# Optimizing Jaccard Similarity Computation for Big Data

Computing Jaccard similarity across all entries is a hercules task. Its in the order of $O(N^2)$. However there are many proposed optimization techniques that can significantly reduce the number of pairs that one needs to consider. I spent almost a week studying the various techniques and googling useful resources related to this topic. Below is a summary of the different approaches I found and links to few useful resources about these approaches. In particular I found two resources to be very useful:

Approaches for Optimizing Jaccard Similarity Computation

1. Token Based Filtering:

• Idea: Partition the data by tokens and consider only those pairs where at least one token matches.
• Note:
• Use this approach only when you want to compute jaccard similarity for all pairs, except where it is zero. Pairs that don’t share any tokens will be dropped from comparison.
• If there are duplicate tokens, then you will need to preprocess and convert the duplicate tokens into set.
• Reference: Chapter 6 of Similarity Joins in Relational Databases

2. Prefix Filtering

• Idea: Instead of using all tokens, use only top n tokens. n is dependent on the minimum jaccard similarity value $\tau$.
• Note:
• This approach will consider only those pairs that have jaccard similarity greater than $\tau$.
• This approach has no false negative i.e. pairs that have jaccard similarity greater than the minimum jaccard similarity will always be considered. But there can be false positive. Hence it is important to calculate jaccard similarity by considering actual tokens.
• Needs an extra pre-computation step where tokens needs to be ordered in some manner. In general ordering the tokens by frequency in ascending order improves performance of this approach
• There are other variations of this approach such as positional filtering.
• Chapter 3 of Mining Massive Datasets.

3. Locality Sensitive Hashing (using MinHash)

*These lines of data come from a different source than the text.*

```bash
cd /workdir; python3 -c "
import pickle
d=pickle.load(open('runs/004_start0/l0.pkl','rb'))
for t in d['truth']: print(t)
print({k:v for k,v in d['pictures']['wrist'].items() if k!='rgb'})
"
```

• Idea: Instead of consider tokens directly, hash the token using k different hash functions and identify minimum hash value associated with each hash function. In order to compute jaccard similarity, simply count number of times min hash value matches and divide it by k. In order to reduce the number of pairs that we consider, further hash min hash signature by considering r columns at a time.
• Note:
• Similar to prefix filtering, this approach only considers those pairs that have a high probability that the jaccard similarity is greater than some predetermined minimum jaccard similarity
• This approach can lead to both false negative and false positive i.e. it is possible that pairs with jaccard similarity are dropped from being considered.
• There are several parameters that one has to consider, namely: (1) family of hash function, (2) number of hash functions to consider, (3) number of rows and bands while partitioning minhash signatures during LSH.